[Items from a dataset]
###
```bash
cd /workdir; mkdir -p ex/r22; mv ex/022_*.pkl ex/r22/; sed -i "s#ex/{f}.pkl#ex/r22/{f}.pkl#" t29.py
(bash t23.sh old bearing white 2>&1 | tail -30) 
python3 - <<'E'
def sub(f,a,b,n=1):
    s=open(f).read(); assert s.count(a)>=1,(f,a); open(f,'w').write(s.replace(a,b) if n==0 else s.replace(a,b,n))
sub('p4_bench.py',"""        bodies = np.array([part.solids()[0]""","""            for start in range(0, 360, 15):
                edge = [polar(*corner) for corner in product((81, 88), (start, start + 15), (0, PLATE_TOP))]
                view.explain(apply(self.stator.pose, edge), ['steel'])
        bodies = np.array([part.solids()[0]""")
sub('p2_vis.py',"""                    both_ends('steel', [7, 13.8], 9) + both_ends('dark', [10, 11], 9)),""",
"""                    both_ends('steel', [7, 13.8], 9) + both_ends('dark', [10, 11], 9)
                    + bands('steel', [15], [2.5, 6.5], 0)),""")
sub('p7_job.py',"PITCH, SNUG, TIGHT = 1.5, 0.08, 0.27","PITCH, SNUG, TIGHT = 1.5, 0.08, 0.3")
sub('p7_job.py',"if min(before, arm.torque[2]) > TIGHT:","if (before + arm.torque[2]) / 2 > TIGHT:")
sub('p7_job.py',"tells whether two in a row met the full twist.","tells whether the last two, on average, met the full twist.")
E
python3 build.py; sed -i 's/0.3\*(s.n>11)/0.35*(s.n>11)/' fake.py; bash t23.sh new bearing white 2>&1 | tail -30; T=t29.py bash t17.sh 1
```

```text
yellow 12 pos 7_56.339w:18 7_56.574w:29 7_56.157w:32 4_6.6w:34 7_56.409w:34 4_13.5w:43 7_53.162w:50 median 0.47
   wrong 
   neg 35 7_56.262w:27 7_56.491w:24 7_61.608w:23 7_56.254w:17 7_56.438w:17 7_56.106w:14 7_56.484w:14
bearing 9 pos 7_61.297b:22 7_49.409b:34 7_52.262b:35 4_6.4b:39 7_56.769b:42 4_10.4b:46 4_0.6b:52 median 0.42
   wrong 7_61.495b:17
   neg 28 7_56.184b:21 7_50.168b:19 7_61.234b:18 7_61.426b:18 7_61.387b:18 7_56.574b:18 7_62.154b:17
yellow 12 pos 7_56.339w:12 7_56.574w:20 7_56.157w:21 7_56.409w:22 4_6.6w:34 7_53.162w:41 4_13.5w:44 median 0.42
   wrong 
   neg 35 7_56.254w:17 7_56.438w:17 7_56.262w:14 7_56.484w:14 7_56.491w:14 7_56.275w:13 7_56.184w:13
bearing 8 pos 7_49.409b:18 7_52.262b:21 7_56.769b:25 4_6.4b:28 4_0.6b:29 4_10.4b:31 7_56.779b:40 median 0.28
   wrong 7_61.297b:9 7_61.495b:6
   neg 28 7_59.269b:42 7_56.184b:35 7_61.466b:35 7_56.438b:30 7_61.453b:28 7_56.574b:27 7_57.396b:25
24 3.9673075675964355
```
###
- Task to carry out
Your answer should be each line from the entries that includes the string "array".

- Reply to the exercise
sub('p4_bench.py',"""        bodies = np.array([part.solids()[0]""","""            for start in range(0, 360, 15):
        bodies = np.array([part.solids()[0]""")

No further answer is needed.